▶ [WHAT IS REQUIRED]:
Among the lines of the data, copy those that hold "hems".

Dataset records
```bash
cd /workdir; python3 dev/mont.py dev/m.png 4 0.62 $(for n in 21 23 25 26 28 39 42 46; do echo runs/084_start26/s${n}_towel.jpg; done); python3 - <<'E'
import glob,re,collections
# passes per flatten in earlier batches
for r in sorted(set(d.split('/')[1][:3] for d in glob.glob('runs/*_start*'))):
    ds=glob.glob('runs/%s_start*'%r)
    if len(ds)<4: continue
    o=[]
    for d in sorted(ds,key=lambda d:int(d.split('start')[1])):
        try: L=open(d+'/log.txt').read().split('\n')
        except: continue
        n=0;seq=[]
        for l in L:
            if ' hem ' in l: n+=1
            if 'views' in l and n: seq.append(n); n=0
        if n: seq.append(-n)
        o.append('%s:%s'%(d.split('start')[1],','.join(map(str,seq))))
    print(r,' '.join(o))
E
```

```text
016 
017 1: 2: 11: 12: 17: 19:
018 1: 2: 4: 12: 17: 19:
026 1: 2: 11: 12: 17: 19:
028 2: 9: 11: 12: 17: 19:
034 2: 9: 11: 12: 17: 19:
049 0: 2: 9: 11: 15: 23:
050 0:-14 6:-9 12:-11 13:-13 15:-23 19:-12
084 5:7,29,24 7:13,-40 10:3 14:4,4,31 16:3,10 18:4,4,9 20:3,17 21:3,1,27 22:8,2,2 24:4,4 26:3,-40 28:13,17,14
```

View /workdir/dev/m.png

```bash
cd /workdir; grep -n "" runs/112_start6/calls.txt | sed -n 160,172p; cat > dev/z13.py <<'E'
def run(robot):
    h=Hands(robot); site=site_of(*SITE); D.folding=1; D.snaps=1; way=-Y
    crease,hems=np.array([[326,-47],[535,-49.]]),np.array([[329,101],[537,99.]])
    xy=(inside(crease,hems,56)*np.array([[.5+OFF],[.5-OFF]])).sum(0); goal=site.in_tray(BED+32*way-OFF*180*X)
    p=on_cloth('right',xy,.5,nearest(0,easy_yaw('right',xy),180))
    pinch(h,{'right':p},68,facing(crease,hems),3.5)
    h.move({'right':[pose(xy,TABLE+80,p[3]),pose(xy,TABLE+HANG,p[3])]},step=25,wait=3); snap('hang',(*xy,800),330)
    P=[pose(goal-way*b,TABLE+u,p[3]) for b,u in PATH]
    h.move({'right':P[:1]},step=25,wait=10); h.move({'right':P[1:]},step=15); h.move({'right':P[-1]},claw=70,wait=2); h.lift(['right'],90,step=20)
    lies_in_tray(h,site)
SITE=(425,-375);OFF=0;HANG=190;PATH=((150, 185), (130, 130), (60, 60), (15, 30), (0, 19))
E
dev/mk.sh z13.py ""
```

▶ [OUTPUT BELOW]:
    crease,hems=np.array([[326,-47],[535,-49.]]),np.array([[329,101],[537,99.]])
    xy=(inside(crease,hems,56)*np.array([[.5+OFF],[.5-OFF]])).sum(0); goal=site.in_tray(BED+32*way-OFF*180*X)
    pinch(h,{'right':p},68,facing(crease,hems),3.5)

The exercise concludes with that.